Electric power demand forecasts play an essential role in the electric industry, as they provide the basis for making decisions in power system planning and operation. A great variety of mathematical methods have been used for demand forecasting. The development and improvement of appropriate mathematical tools will lead to more accurate demand forecasting techniques. In order to forecast the monthly electric power demand per hour in Spain for 2 years, this paper presents a comparison between a new forecasting approach considering vector autoregressive (VAR) forecasting models applied to interval time series (ITS) and the iMLP, the multi-layer perceptron model adapted to interval data. In the proposed comparison, for the VAR approach two models are fitted per every hour, one composed of the centre (mid-point) and radius (half-range), and another one of the lower and upper bounds according to the interval representation assumed by the ITS in the learning set.

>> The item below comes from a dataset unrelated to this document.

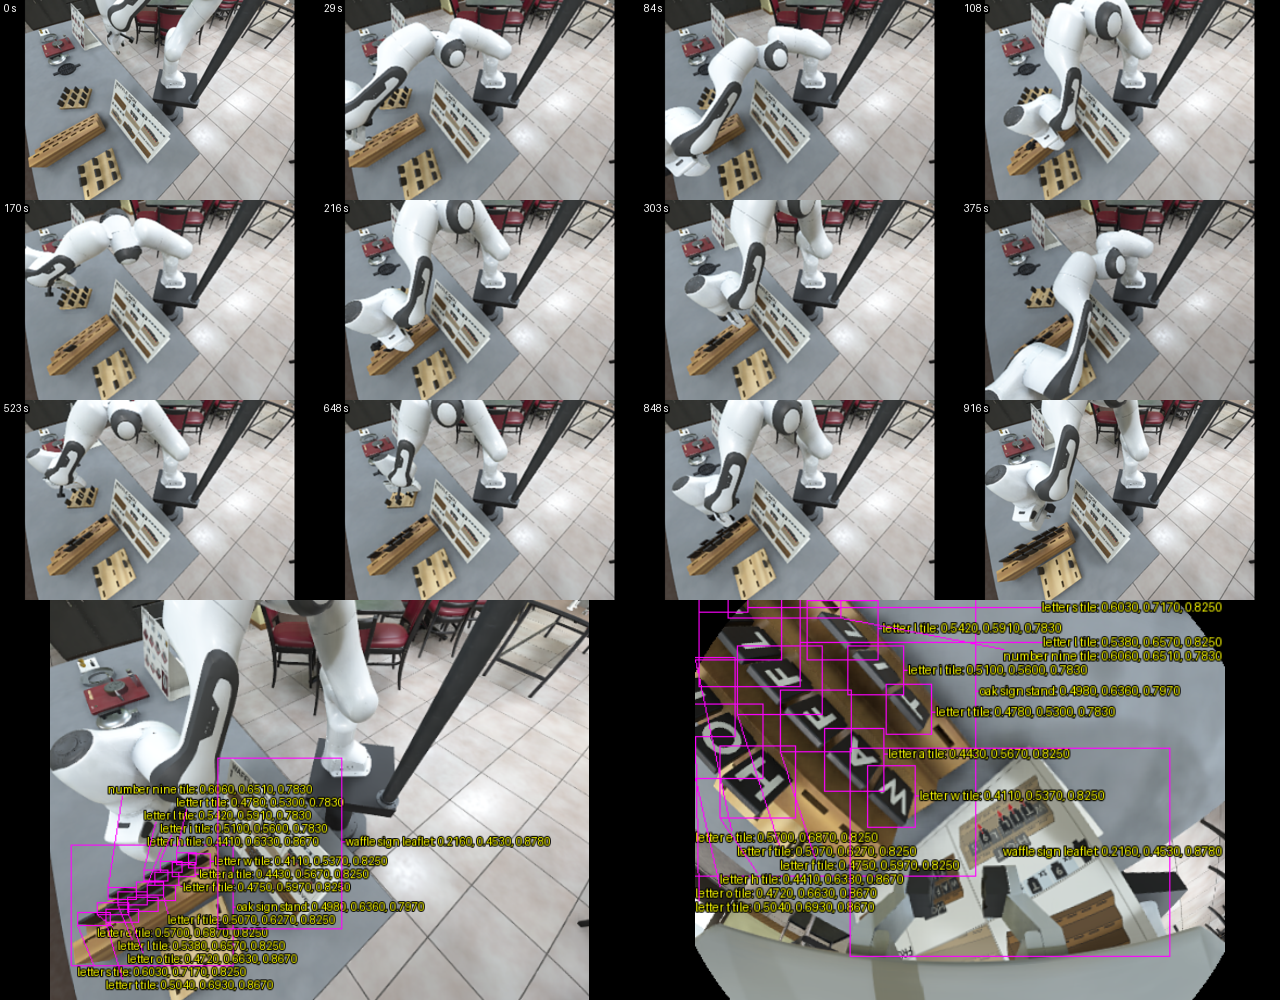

In the case of the iMLP, only the model composed of the centre and radius is fitted. The other interval representation composed of the lower and upper bounds is obtained from the linear combination of the two. This novel approach, obtaining two bivariate models each hour, makes possible to establish, for different periods in the day, which interval representation is more accurate. Furthermore, the comparison between two different techniques adapted to interval time series allows us to determine the efficiency of these models in forecasting electric power demand. It is important to note that the iMLP technique has been selected for the comparison, as it has shown its accuracy in forecasting daily electricity price intervals. This work shows the ITS forecasting methods as a potential tool that will lead to a reduction in risk when making power system planning and operational decisions.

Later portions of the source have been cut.